Pete Becnel wasn’t sure he was going to hit it out of the park with a fixer-upper this far gone. But he had grown up watching his father, Dr. Harry Becnel, oversee the renovation of numerous houses in New Orleans and figured it was time to give the family tradition a try.
The outcome was a happy one, both for Becnel, 40, and for the neighborhood where he acquired one of the ruined houses moved during the snake-bitten program to save structures in the footprint of the city’s emerging bio-medical complex.
Ahead of a New Orleans Redevelopment Authority auction last March, the younger Becnel compiled a list of offerings that interested him. When a scheduling conflict meant he was going to miss the auction, he gave the list to his father. The idea was that they’d communicate by cell phone as the auction of 130 properties at the Morial Convention Center unfolded. But cell phone contact glitched out, and Dr. Becnel wound up buying a Mid City shotgun without his son’s final OK.
A licensed building contractor and father of two, Pete made it to the Convention Center as the auction was breaking up and left with a manilla folder filled with documents. “I saw everyone walking out with a manilla envelope that day,” he said, a sign that the auction had done a brisk business. The title transfer process went smoothly, and about two weeks later, the house at 4515 D’Hemecourt was officially his. Purchase price: $54,000.

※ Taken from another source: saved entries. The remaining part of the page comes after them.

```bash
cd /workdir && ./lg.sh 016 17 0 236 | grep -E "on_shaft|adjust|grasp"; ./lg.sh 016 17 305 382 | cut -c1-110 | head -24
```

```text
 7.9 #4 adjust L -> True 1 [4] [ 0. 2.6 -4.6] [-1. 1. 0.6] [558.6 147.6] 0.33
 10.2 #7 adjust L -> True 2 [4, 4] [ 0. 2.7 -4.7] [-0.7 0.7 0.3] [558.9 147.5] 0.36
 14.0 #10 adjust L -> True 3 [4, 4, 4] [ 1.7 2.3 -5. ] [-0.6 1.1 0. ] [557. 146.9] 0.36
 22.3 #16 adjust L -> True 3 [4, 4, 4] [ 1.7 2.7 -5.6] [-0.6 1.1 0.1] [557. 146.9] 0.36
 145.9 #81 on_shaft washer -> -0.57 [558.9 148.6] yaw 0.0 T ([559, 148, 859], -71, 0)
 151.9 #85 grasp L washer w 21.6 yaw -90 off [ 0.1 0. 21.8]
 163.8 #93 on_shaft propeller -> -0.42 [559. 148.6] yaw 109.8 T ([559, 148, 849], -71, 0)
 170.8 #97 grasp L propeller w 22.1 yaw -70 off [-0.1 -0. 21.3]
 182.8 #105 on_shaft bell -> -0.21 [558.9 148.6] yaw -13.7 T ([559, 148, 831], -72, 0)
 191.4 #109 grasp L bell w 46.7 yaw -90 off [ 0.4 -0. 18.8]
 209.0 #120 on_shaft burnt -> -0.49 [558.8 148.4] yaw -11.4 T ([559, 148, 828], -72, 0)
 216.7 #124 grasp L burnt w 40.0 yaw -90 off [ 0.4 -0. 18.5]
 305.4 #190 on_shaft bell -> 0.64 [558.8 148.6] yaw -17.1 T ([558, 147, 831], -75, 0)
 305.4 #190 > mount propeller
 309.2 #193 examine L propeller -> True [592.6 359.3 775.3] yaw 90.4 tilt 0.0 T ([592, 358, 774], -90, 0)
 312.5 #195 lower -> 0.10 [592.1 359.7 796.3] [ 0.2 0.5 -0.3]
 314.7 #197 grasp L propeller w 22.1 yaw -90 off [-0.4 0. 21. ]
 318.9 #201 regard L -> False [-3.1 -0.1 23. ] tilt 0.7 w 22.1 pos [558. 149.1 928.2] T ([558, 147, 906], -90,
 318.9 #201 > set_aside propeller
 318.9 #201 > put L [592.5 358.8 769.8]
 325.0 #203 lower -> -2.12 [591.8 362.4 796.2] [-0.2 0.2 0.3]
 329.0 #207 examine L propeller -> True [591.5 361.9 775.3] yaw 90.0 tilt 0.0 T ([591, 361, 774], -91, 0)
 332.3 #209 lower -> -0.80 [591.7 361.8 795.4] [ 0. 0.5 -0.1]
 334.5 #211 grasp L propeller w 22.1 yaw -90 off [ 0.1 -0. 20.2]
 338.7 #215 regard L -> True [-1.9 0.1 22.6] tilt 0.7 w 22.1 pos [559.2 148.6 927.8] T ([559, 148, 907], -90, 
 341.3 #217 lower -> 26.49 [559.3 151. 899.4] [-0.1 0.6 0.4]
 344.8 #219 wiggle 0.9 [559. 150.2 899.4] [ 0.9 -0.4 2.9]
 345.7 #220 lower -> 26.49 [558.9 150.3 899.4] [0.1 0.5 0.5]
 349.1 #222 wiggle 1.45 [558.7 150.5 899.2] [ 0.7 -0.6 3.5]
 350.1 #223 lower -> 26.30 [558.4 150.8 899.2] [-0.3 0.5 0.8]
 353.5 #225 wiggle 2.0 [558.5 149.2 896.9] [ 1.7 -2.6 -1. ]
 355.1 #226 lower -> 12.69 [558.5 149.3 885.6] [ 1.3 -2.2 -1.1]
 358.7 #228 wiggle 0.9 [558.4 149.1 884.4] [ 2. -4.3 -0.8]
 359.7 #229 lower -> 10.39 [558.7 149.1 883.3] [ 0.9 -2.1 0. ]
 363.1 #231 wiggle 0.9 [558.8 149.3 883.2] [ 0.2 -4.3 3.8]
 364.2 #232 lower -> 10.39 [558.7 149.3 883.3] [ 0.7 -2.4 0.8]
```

The house was old — one wing more than 150 years old — but it was new to D’Hemecourt Street, having been moved there to make room for the new LSU and Veteran’s Administration hospitals.
Trucking 81 houses to various locations around New Orleans was a much-touted effort by the Landrieu administration to appease preservationists appalled that site prep for the hospitals required bulldozing a 40-block neighborhood. The controversial Hail Mary salvage effort resulted in the destruction of several houses en route to new addresses and eventually inspired a flurry of lawsuits and countersuits fired off by the city; Builders of Hope, the North Carolina nonprofit that managed the project; subcontractor Tim Clark, and Orleans Shoring, the company that did the moving.
Spared the wrecking ball, many houses were moved successfully only to undergo a slow decline. Hauled across town, they stood for months without roofs or with missing walls. Wind, rain — and vandals — took their toll. Becnel’s was one of them, but 4515 D’Hemecourt stands as testament to the fact that some of those architectural refugees from the hospital site have survived.
Workers at a neighboring lumber yard teased Becnel about his purchase. They told him the house for a time stood in the street out front of the designated vacant lot and was open to the elements for months. And Becnel had his own moments of self-doubt as he began a renovation that only began with the need for fresh piers and an entirely new roof.
“Everything that’s up there, was down here, plastered to the floor,” Becnel said as he pointed towards the ceilings during a recent tour of the property.
The house is a hybrid, “a 100-year-old addition on a 150-year-old house,” he said. Becnel believes the back part of the house was a creole cottage and the front a three-bay shotgun added 50 years later.
Given that most of the interior was gutted, stolen or lost, Becnel is proud to point out that the front windows and floors are original. And “the floors are like stone,” he said. “I had a lot of workers going through saw blades while they worked on repairing them.”
Rehabbing the house took an additional investment of over $100,000 on top of the purchase price, not counting the work Becnel did himself and some still to be completed.
Six months after his auction purchase, he put the house on the market and within a 24-hour whirlwind — from listing to sales agreement in a single day — Becnel had an offer of $249,000. He took it.
Based on the number of inquiries, Becnel’s listing agent, Latter & Blum’s Sandy Parker, says she assumes there is pent-up demand for Mid-City houses in that price range.
A good thing, because blight has hardly disappeared with the uptick in the city’s housing market. The place right next door to Becnel’s rehab is open to the elements, a slab-on-grade structure with a hole cut in the roof, presumably the escape hatch used by occupants during the flooding after Hurricane Katrina when the federal levee system failed. The roof is a patchwork of varying colors, and the back door hangs open, providing a view of the gutted interior.
City records show the place was inspected in July 2012, but there is no reference to fines or liens against it on the assessor’s database.
Becnel says he called the city and had limited luck gathering information on the status of the property, he says his realtor made some calls too. He said he’s hopeful that the city will proceed with demolition.
“The city moved this house to the neighborhood when it was blighted,” Becnel says of the one he rebuilt and sold successfully. “Now that it’s fixed, I hope the city will act on the blight that was here when I purchased this house.”
City officials did not respond immediately to inquiries about the blighted house.
Meanwhile, Becnel is looking forward to bidding on another property next time the city auctions off another batch — maybe this time one with a roof.
The City Council will be holding a hearing on blight at 4pm today, in council chambers.